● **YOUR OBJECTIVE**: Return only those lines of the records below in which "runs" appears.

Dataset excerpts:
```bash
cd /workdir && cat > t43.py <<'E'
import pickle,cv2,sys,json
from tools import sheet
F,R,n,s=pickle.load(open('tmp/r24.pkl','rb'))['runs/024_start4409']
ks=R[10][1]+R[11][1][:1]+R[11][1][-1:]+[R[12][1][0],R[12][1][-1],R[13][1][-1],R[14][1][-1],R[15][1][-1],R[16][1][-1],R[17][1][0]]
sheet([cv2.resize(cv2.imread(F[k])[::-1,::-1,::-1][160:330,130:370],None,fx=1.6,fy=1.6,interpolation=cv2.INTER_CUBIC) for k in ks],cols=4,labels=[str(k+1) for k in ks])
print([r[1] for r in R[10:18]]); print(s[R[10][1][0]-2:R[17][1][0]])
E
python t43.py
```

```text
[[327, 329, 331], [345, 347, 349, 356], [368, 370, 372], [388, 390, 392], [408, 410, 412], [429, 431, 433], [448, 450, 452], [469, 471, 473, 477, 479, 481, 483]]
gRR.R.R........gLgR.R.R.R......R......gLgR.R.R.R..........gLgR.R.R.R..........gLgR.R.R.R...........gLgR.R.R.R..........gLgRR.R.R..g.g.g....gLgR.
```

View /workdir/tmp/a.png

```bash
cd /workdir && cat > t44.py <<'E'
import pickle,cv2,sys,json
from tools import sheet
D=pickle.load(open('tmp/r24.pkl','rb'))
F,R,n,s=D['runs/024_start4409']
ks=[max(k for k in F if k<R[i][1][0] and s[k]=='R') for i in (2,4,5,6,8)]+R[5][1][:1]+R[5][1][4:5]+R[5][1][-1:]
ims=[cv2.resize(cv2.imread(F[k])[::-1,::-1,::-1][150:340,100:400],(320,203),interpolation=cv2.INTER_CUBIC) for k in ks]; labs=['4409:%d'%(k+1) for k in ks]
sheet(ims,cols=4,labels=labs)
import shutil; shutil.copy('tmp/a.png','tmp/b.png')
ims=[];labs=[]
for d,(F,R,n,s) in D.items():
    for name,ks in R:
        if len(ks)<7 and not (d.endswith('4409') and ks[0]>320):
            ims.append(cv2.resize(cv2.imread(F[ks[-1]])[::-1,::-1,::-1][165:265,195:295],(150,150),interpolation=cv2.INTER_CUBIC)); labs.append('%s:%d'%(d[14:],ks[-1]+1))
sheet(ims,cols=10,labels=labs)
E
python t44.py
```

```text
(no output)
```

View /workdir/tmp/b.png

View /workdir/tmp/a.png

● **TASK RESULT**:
F,R,n,s=pickle.load(open('tmp/r24.pkl','rb'))['runs/024_start4409']
F,R,n,s=D['runs/024_start4409']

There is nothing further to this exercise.